The real problem is translation.

Security teams are flooded with raw signals but lack the context to determine what truly matters. Which exposures are actively exploitable? Which assets are critical to the business? Which behaviors represent genuine risk versus theoretical concern?

Without that layer of translation, every alert competes for attention. Most are ignored. The gap between visibility and action continues to widen.

Adding more dashboards or more tools does not solve this problem — it amplifies it. More data without prioritization creates more noise, not more security. What teams need is a way to translate signals into prioritized, actionable risk reduction.

From Alert Management to Attack Exposure Management

A fundamental shift is now underway. Forward-looking organizations are moving beyond reactive alert handling and toward continuous attack exposure management.

Instead of asking which alerts require investigation, they are asking where their environment is exposed right now — and which actions will reduce the risk of attack most quickly.

This shift rests on three core capabilities.

Continuous asset inventory provides a real-time understanding of what exists across the environment. In dynamic networks, static inventories are outdated almost immediately. Proactive exposure detection surfaces real, observable weaknesses — misconfigurations, weak protocols, exposed credentials — before they are exploited. These are actionable gaps, not theoretical vulnerabilities. Environment observability connects assets, identities, behaviors, and risk into a unified view, providing the context needed to understand not just what is happening, but why it matters.

Together, these capabilities change the unit of work from alerts to exposures — something that can be prioritized, measured, and reduced in a systematic way. This is how security teams move from reacting to activity to actively reducing risk.

What This Looks Like Operationally

In practice, this shift simplifies security operations and improves outcomes. Instead of triaging hundreds of alerts each day, teams focus on a smaller set of prioritized exposures tied to real risk. Instead of reacting to isolated threat events, they reduce the conditions that allow attackers to progress in the first place.

It also creates a clearer link between security activity and business outcomes. Alert volume is not a measure of security. Exposure reduction and efficiency gains are. Both can be tracked over time, aligned to resilience goals, and tied directly to business risk.

Most importantly, it restores control. Security teams are no longer chasing an endless stream of alerts — they are systematically reducing their attack surface.

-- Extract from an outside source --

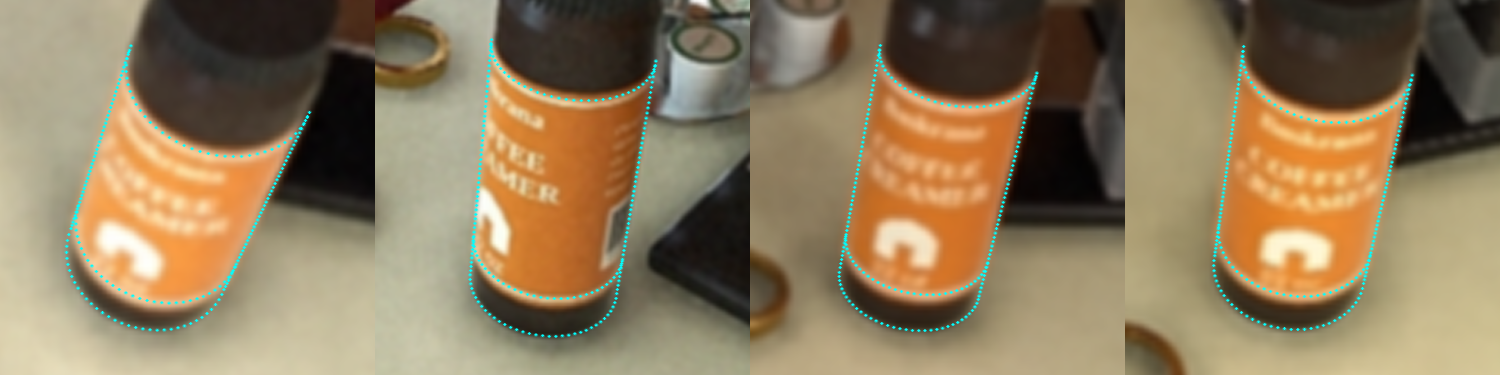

There are early signs of progress. Defenders increasingly recognize that AI can help move beyond manual triage and improve how threats are identified and addressed. The opportunity now is to apply that same thinking to how risk is prioritized and reduced.

The Path Forward

The organizations that make this shift will look fundamentally different from those that do not. They will not necessarily have fewer signals, but they will have fewer unresolved risks. They will spend less time triaging noise and more time proactively reducing attack exposure. They will operate with greater clarity, speed, and confidence — and will be structurally harder to breach.

The industry has spent years optimizing for visibility. That era is over. What comes next is not about seeing more. It is about acting on what matters and closing the gap between detection and defense.